Les 1,4 milliard $ rendent le dossier beaucoup plus sensible
La connexion serait probablement moins explosive si World Liberty Financial était une petite startup crypto sans poids économique.
Ce n’est plus le cas.
Reuters estime que les ventes de tokens World Liberty ont déjà généré plus de 1,4 milliard de dollars pour la famille Trump. Ces revenus constituent la plus grande partie des quelque 2,3 milliards de dollars que la famille aurait tirés de ses différentes activités crypto selon les calculs publiés par l’agence en juin.
World Liberty bénéficie également de USD1.
Le fonctionnement économique d’un stablecoin mérite ici une petite explication. Quand un utilisateur échange 100 dollars contre 100 USD1, l’émetteur place normalement les dollars reçus dans des actifs considérés comme très liquides, notamment des bons du Trésor américain.
Ces réserves génèrent des intérêts.
Une partie de ces revenus revient donc à l’entreprise, même si l’utilisateur conserve simplement ses stablecoins.
Plus USD1 circule, plus cette base de réserves peut devenir importante.
WorldClaw apporte ainsi à World Liberty quelque chose de précieux : un nouveau cas d’usage pour USD1 en dehors du trading crypto.
Acheter des crédits IA. Utiliser des agents autonomes. Payer l’accès à différents modèles.
Le stablecoin devient une couche de paiement entre intelligence artificielle et blockchain.

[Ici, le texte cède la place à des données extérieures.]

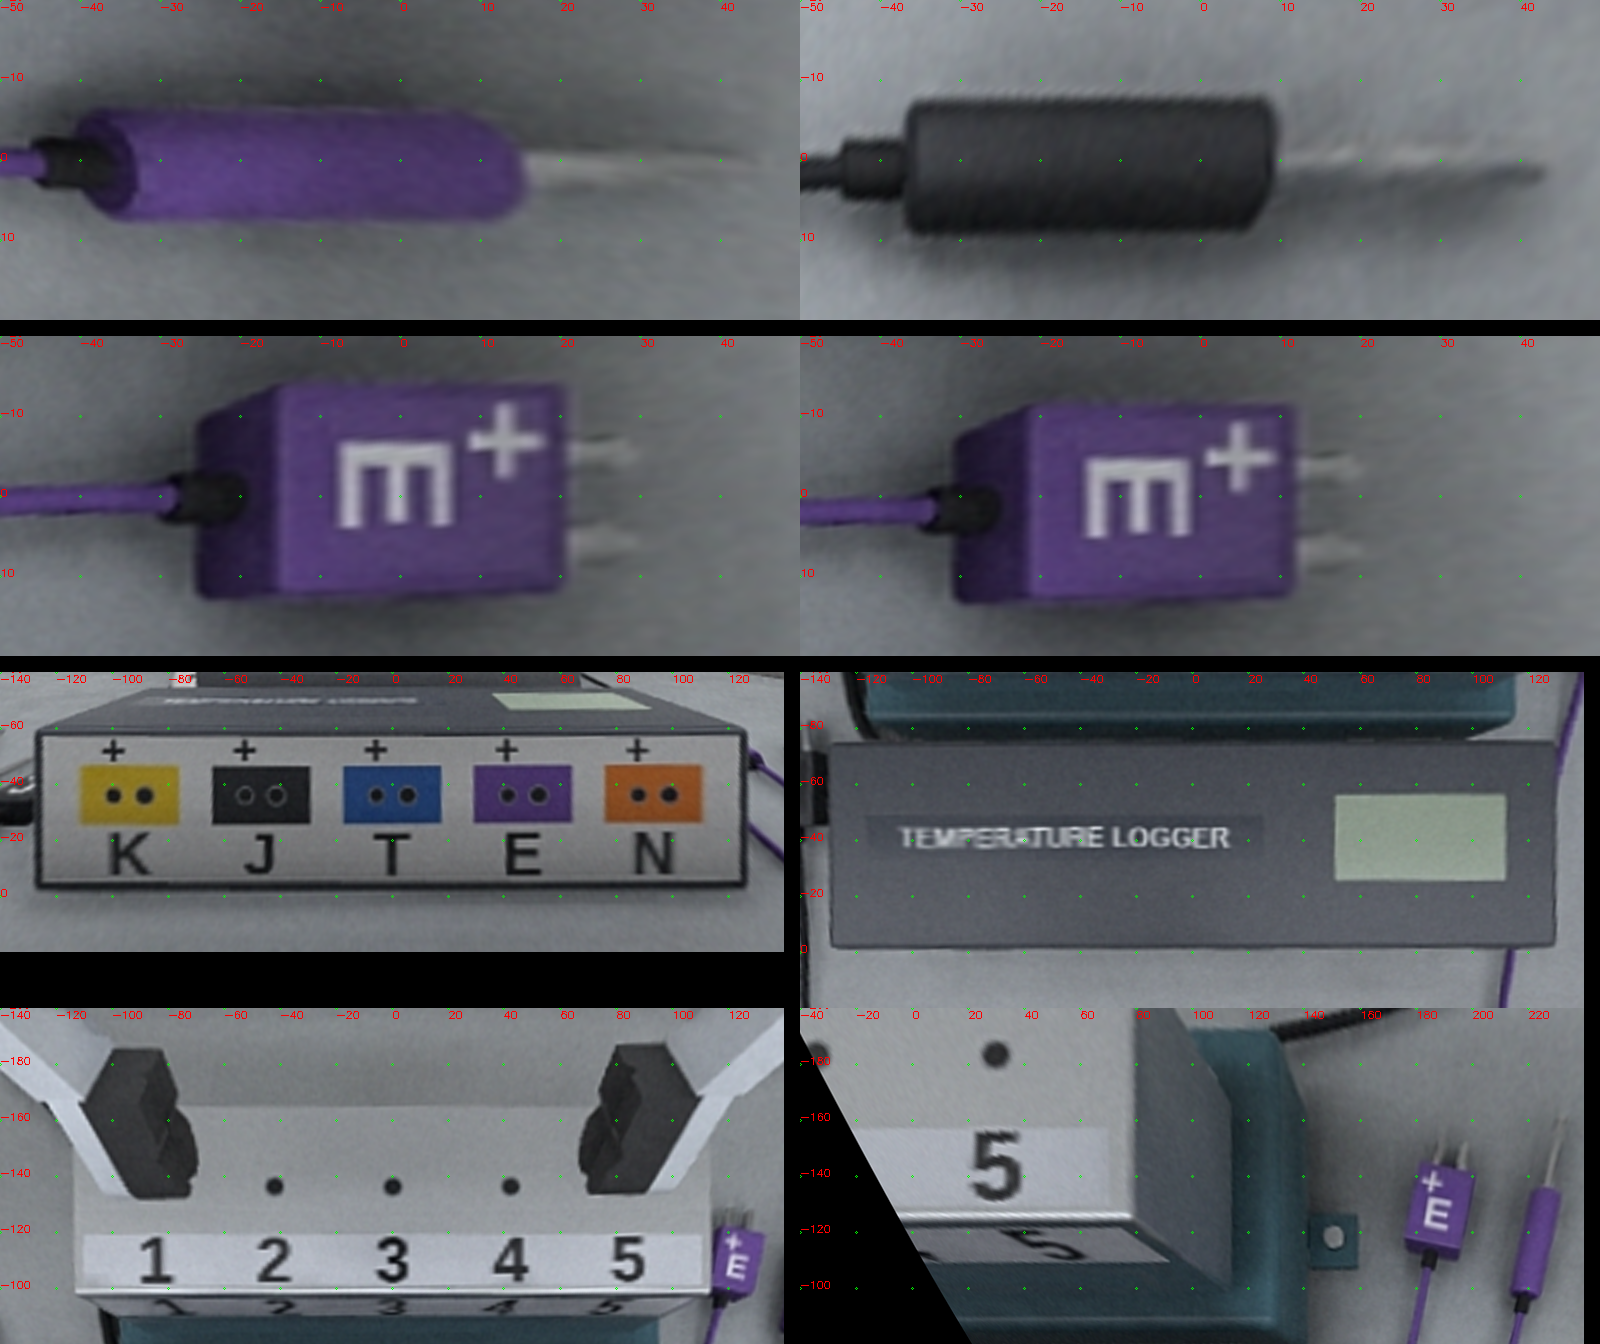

La stratégie est cohérente avec l’évolution générale du marché. Les stablecoins cherchent désormais à dépasser leur fonction de monnaie temporaire sur les exchanges pour devenir de véritables systèmes de règlement.
Bref Crypto l’avait déjà observé avec la montée des stablecoins comme rails de paiement.
WorldClaw pousse simplement cette logique dans une autre direction : faire payer des machines et des services IA avec de la monnaie numérique.
Le problème est que la technologie rencontre ici la géopolitique.
WorldClaw indique traiter plus de 50 millions de requêtes quotidiennes et revendique plus de 10 000 utilisateurs pour WorldRouter. La société développe également des agents capables d’accomplir des tâches comme commander de la nourriture ou résumer des e-mails.
Certains experts interrogés par Reuters soulignent alors un risque supplémentaire : lorsqu’un agent possède accès à des données personnelles, des e-mails ou des outils capables d’exécuter des actions, le choix du modèle qui traite ces informations devient beaucoup plus sensible.
WorldClaw affirme appliquer des mesures de sécurité et de confidentialité. Sa politique indique néanmoins que certaines requêtes peuvent être transmises aux fournisseurs des modèles utilisés.
Voilà où l’affaire dépasse la simple contradiction politique.
World Liberty gagne en visibilité grâce à USD1. WorldClaw gagne un rail de paiement crypto. Les développeurs chinois gagnent une nouvelle porte d’accès aux utilisateurs internationaux.
Tout le monde y trouve un intérêt commercial.
La question pour Washington sera plutôt de savoir si cette architecture reste compatible avec une politique américaine qui présente parallèlement certaines de ces mêmes entreprises comme des risques pour la sécurité nationale.
Pour l’instant, rien n’indique que la collaboration enfreigne la loi.
Le paradoxe, lui, est bien réel.
En bref
- Reuters a identifié 43 modèles chinois parmi 90 modèles proposés par WorldClaw lors de son examen.
- WorldClaw accepte USD1 et permet aussi de verrouiller du WLFI pour accéder à certains forfaits.
- La famille Trump détient 38 % de World Liberty Financial et aurait gagné plus de 1,4 milliard $ grâce aux ventes de tokens World Liberty.
- Alibaba, Baidu et Z.ai font l’objet de différentes mesures ou désignations américaines, mais leurs modèles ne sont pas globalement interdits aux utilisateurs américains.
- WorldClaw se dit indépendant de World Liberty et affirme que proposer un modèle ne signifie pas soutenir son développeur.